Any reasonably sized customer would then be saddled with a significant problem – moving the data off the paper or PDF into their mechanized systems (typically proprietary) that will process the data.  Methods to accomplish this includes re-keying/error correcting the data, or performing a Scan/OCR/error correction process.  In Canada, a very conservative estimate of the costs to process a single invoice from paper or PDF is $10 (based on European estimates of €7-15 per invoice).  A customer that had to process a huge number of invoices (e.g. the Canadian Government has to process millions of transactions) could incur significant expense doing nothing other than re-creating data in electronic form that used to be in electronic form at the supplier end.

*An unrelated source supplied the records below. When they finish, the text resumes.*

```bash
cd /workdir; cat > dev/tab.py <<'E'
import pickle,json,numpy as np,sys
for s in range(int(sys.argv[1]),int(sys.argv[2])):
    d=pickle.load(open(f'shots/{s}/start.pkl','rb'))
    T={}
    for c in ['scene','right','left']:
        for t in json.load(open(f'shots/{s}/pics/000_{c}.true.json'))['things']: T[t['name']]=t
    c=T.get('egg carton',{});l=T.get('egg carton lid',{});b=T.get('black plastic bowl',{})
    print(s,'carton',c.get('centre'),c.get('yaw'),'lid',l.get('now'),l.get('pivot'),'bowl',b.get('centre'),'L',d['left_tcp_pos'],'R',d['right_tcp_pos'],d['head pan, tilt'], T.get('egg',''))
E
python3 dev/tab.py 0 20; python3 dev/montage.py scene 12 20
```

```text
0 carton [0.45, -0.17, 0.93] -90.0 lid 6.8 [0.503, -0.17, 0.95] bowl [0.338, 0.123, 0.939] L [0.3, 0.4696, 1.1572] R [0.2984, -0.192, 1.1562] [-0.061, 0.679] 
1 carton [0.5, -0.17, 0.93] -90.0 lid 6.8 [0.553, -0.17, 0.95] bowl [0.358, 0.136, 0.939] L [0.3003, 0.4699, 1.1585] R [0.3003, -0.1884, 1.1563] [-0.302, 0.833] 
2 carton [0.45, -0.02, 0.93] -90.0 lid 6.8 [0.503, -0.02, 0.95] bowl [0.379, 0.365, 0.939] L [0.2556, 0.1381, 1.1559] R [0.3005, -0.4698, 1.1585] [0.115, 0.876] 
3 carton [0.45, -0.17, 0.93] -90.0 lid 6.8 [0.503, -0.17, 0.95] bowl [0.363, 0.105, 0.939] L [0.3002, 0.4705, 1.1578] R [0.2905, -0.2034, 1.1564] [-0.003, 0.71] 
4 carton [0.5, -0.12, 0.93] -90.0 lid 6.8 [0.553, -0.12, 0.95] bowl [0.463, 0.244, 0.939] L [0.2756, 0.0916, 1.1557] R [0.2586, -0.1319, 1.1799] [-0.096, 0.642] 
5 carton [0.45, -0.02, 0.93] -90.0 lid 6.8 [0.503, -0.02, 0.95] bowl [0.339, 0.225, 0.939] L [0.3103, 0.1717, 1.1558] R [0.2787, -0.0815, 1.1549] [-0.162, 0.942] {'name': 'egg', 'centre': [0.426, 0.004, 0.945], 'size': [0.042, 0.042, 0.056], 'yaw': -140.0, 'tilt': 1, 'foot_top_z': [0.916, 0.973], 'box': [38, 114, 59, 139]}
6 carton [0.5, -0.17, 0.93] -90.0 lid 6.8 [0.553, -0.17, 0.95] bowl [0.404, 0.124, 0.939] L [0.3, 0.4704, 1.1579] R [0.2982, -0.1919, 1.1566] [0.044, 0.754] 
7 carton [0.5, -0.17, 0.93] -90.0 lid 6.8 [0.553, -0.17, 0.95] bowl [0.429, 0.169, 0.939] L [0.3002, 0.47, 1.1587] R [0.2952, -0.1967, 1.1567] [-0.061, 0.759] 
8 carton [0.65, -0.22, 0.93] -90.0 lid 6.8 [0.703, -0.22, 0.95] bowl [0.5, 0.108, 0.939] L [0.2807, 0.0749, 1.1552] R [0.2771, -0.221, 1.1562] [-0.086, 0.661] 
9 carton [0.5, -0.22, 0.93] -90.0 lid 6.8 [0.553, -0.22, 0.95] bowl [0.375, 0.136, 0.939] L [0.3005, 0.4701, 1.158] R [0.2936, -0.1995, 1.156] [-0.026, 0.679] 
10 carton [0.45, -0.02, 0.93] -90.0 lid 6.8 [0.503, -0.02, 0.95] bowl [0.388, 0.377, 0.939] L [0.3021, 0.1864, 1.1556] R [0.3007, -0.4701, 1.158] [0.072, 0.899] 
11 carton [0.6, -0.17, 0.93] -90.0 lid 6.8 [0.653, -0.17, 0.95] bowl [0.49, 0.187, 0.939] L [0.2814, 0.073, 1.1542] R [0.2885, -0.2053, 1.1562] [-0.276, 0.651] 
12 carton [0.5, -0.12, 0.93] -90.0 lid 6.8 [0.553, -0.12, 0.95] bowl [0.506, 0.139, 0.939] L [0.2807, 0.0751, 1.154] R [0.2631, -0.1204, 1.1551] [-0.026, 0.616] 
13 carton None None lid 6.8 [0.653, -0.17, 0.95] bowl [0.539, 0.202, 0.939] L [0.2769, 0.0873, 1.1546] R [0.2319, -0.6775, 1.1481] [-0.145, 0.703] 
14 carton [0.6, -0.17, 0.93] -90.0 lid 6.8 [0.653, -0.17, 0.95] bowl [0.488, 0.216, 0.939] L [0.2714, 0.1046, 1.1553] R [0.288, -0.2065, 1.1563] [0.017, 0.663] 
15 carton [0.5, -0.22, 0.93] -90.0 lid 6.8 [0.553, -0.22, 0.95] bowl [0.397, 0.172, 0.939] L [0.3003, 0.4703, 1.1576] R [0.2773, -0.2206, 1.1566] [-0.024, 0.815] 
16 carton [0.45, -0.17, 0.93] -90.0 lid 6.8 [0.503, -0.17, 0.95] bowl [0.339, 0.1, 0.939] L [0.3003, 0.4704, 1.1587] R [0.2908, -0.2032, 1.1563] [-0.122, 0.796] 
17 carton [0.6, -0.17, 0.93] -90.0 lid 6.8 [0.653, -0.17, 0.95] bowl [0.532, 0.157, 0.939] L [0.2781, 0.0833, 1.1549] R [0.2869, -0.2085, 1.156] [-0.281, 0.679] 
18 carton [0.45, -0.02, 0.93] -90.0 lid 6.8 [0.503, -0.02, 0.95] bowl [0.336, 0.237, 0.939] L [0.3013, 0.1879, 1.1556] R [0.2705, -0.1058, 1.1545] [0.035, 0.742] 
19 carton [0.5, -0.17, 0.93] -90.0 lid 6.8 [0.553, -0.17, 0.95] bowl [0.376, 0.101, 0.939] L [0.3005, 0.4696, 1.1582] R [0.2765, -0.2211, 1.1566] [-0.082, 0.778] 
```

Thus the implementation of an infrastructure that could support the electronic exchange of invoice data in a globally open way could greatly benefit all organizations that had to process very large numbers of invoices.  But what of the small to medium sized organizations – the very backbone of businesses in Canada.  If you are an organization that only sends out a few invoices per month, are there benefits for you as well?  Fortunately there are more benefits beyond cost savings in data input savings for the customer.

First let us examine such an infrastructure, and then use a specific example of what is already accomplished.

In any exchange of documents between a customer and a supplier, we require an infrastructure that provides two key components:

  • A way to encode the document so that the business data can be exchanged and understood by all – best to be a global open standard that is vendor/software/hardware independent.
  • An electronic infrastructure to support the physical exchange of the document between any customer and any supplier – more that one infrastructure is OK as long as they support the same global open standard and provide portals to all other similar infrastructures.

UBL – a common encoding

Fortunately, most of the work to come up with a global standard open form for the e-invoice, and over 60 other business documents, has been accomplished by OASIS. The Universal Business Language  is flexible enough to include your own business objects and XML syntax as extensions. It is also structured in such a way that you can make your own business documents utilizing a common library of business objects.  UBL has been adopted as a cornerstone for electronic commerce in many countries (not yet Canada).  UBL 2.1 has just been approved as of November 4, 2013 adding 34 new document types, bring the total of document types supported to 65.

Now lets address the physical electronic exchange of these UBL documents.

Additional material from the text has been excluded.